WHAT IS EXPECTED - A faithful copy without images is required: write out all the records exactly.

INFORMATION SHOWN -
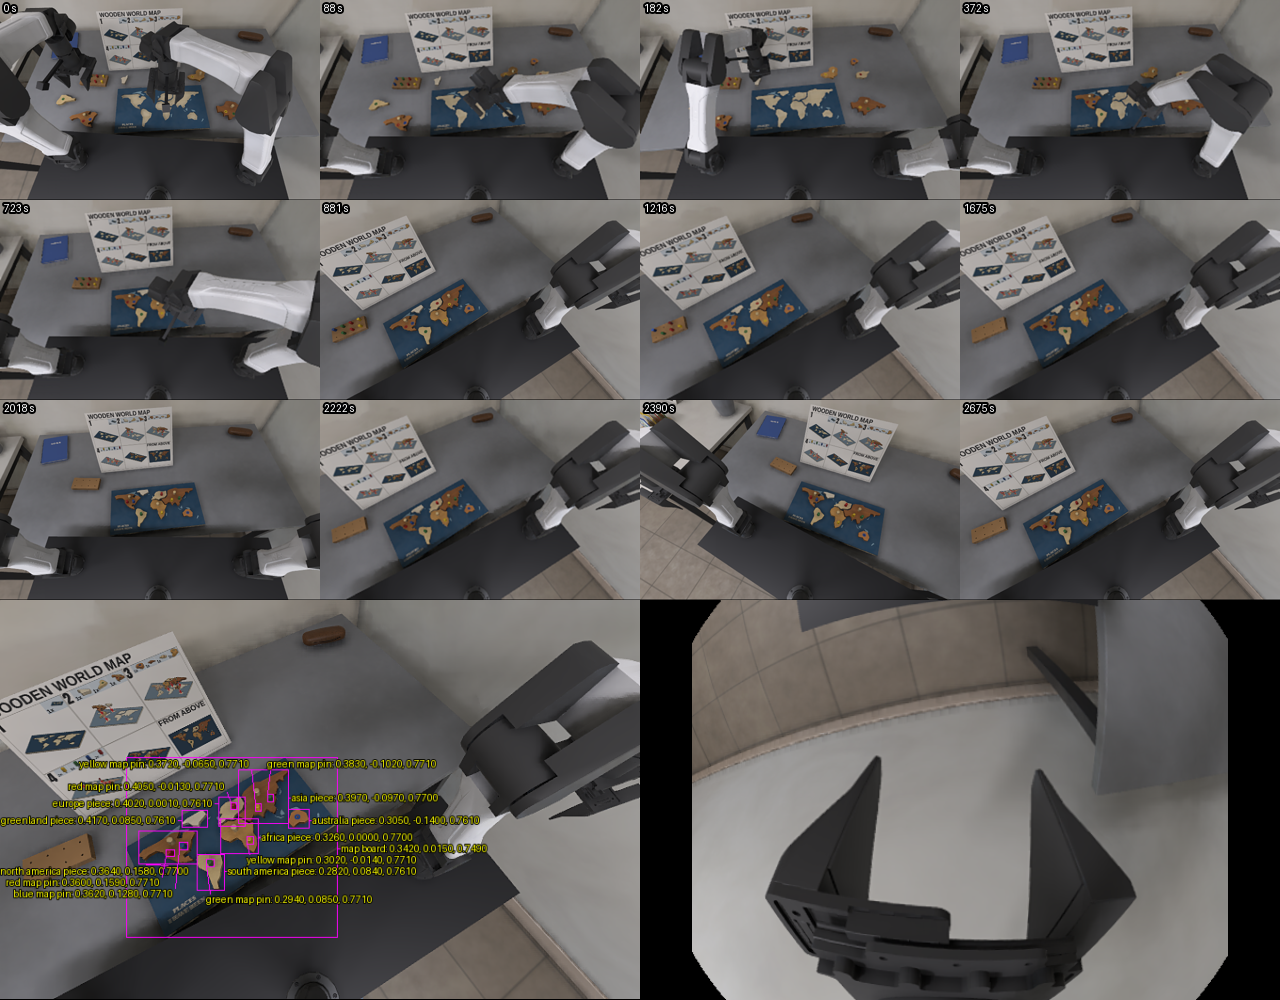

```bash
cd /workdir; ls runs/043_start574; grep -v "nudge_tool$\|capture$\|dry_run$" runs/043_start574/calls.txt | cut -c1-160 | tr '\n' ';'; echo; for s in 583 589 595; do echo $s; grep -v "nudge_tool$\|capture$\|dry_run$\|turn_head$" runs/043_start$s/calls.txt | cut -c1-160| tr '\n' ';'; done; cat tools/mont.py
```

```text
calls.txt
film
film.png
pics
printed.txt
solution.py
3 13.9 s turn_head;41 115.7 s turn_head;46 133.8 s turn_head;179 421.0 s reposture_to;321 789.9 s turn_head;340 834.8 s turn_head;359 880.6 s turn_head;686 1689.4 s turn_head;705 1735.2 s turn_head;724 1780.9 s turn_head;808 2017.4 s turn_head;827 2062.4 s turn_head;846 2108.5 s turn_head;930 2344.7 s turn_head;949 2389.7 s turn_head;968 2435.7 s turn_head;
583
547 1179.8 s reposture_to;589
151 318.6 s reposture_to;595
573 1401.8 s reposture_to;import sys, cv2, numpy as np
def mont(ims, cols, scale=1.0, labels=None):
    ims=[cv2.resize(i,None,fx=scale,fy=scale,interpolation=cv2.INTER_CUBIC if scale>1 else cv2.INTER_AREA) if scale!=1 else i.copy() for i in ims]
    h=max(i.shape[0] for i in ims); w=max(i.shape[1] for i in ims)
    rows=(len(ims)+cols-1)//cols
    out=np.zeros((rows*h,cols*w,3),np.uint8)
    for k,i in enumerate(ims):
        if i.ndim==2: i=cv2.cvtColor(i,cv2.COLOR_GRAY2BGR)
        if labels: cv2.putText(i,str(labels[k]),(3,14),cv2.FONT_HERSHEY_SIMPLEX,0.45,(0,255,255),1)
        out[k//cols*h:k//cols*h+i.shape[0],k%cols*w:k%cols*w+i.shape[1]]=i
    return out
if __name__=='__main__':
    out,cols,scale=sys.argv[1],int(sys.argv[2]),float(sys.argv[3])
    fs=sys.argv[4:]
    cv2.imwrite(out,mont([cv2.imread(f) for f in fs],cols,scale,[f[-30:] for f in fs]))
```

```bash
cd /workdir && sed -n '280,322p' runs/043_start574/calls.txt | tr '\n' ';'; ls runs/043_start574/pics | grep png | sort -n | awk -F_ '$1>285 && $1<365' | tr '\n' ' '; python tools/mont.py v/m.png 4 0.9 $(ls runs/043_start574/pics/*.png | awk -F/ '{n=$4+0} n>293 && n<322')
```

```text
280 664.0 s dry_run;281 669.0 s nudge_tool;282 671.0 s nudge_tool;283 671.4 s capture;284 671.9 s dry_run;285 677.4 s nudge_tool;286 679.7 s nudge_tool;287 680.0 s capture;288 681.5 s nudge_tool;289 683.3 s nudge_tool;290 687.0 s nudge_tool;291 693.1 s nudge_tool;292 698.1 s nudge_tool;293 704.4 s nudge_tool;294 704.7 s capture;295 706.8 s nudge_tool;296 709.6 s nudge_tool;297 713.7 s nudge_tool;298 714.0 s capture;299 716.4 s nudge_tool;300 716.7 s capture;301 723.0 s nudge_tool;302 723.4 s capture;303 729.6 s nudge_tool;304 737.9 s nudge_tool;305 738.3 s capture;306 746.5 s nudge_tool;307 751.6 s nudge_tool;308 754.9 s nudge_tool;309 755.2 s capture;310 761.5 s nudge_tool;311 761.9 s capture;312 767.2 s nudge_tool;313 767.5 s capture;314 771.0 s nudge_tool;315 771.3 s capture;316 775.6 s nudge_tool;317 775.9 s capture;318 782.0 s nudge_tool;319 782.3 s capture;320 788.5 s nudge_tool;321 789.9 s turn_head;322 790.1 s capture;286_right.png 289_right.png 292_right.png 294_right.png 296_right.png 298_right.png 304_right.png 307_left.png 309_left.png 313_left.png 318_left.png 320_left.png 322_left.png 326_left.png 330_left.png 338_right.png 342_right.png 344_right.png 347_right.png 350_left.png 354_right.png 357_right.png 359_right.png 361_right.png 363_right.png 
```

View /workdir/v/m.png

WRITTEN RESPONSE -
```bash
cd /workdir; ls runs/043_start574; grep -v "nudge_tool$\|capture$\|dry_run$" runs/043_start574/calls.txt | cut -c1-160 | tr '\n' ';'; echo; for s in 583 589 595; do echo $s; grep -v "nudge_tool$\|capture$\|dry_run$\|turn_head$" runs/043_start$s/calls.txt | cut -c1-160| tr '\n' ';'; done; cat tools/mont.py
```

```text
calls.txt
film
film.png
pics
printed.txt
solution.py
3 13.9 s turn_head;41 115.7 s turn_head;46 133.8 s turn_head;179 421.0 s reposture_to;321 789.9 s turn_head;340 834.8 s turn_head;359 880.6 s turn_head;686 1689.4 s turn_head;705 1735.2 s turn_head;724 1780.9 s turn_head;808 2017.4 s turn_head;827 2062.4 s turn_head;846 2108.5 s turn_head;930 2344.7 s turn_head;949 2389.7 s turn_head;968 2435.7 s turn_head;
583
547 1179.8 s reposture_to;589
151 318.6 s reposture_to;595
573 1401.8 s reposture_to;import sys, cv2, numpy as np
def mont(ims, cols, scale=1.0, labels=None):
    ims=[cv2.resize(i,None,fx=scale,fy=scale,interpolation=cv2.INTER_CUBIC if scale>1 else cv2.INTER_AREA) if scale!=1 else i.copy() for i in ims]
    h=max(i.shape[0] for i in ims); w=max(i.shape[1] for i in ims)
    rows=(len(ims)+cols-1)//cols
    out=np.zeros((rows*h,cols*w,3),np.uint8)
    for k,i in enumerate(ims):
        if i.ndim==2: i=cv2.cvtColor(i,cv2.COLOR_GRAY2BGR)
        if labels: cv2.putText(i,str(labels[k]),(3,14),cv2.FONT_HERSHEY_SIMPLEX,0.45,(0,255,255),1)
        out[k//cols*h:k//cols*h+i.shape[0],k%cols*w:k%cols*w+i.shape[1]]=i
    return out
if __name__=='__main__':
    out,cols,scale=sys.argv[1],int(sys.argv[2]),float(sys.argv[3])
    fs=sys.argv[4:]
    cv2.imwrite(out,mont([cv2.imread(f) for f in fs],cols,scale,[f[-30:] for f in fs]))
```

```bash
cd /workdir && sed -n '280,322p' runs/043_start574/calls.txt | tr '\n' ';'; ls runs/043_start574/pics | grep png | sort -n | awk -F_ '$1>285 && $1<365' | tr '\n' ' '; python tools/mont.py v/m.png 4 0.9 $(ls runs/043_start574/pics/*.png | awk -F/ '{n=$4+0} n>293 && n<322')
```

```text
280 664.0 s dry_run;281 669.0 s nudge_tool;282 671.0 s nudge_tool;283 671.4 s capture;284 671.9 s dry_run;285 677.4 s nudge_tool;286 679.7 s nudge_tool;287 680.0 s capture;288 681.5 s nudge_tool;289 683.3 s nudge_tool;290 687.0 s nudge_tool;291 693.1 s nudge_tool;292 698.1 s nudge_tool;293 704.4 s nudge_tool;294 704.7 s capture;295 706.8 s nudge_tool;296 709.6 s nudge_tool;297 713.7 s nudge_tool;298 714.0 s capture;299 716.4 s nudge_tool;300 716.7 s capture;301 723.0 s nudge_tool;302 723.4 s capture;303 729.6 s nudge_tool;304 737.9 s nudge_tool;305 738.3 s capture;306 746.5 s nudge_tool;307 751.6 s nudge_tool;308 754.9 s nudge_tool;309 755.2 s capture;310 761.5 s nudge_tool;311 761.9 s capture;312 767.2 s nudge_tool;313 767.5 s capture;314 771.0 s nudge_tool;315 771.3 s capture;316 775.6 s nudge_tool;317 775.9 s capture;318 782.0 s nudge_tool;319 782.3 s capture;320 788.5 s nudge_tool;321 789.9 s turn_head;322 790.1 s capture;286_right.png 289_right.png 292_right.png 294_right.png 296_right.png 298_right.png 304_right.png 307_left.png 309_left.png 313_left.png 318_left.png 320_left.png 322_left.png 326_left.png 330_left.png 338_right.png 342_right.png 344_right.png 347_right.png 350_left.png 354_right.png 357_right.png 359_right.png 361_right.png 363_right.png 
```

View /workdir/v/m.png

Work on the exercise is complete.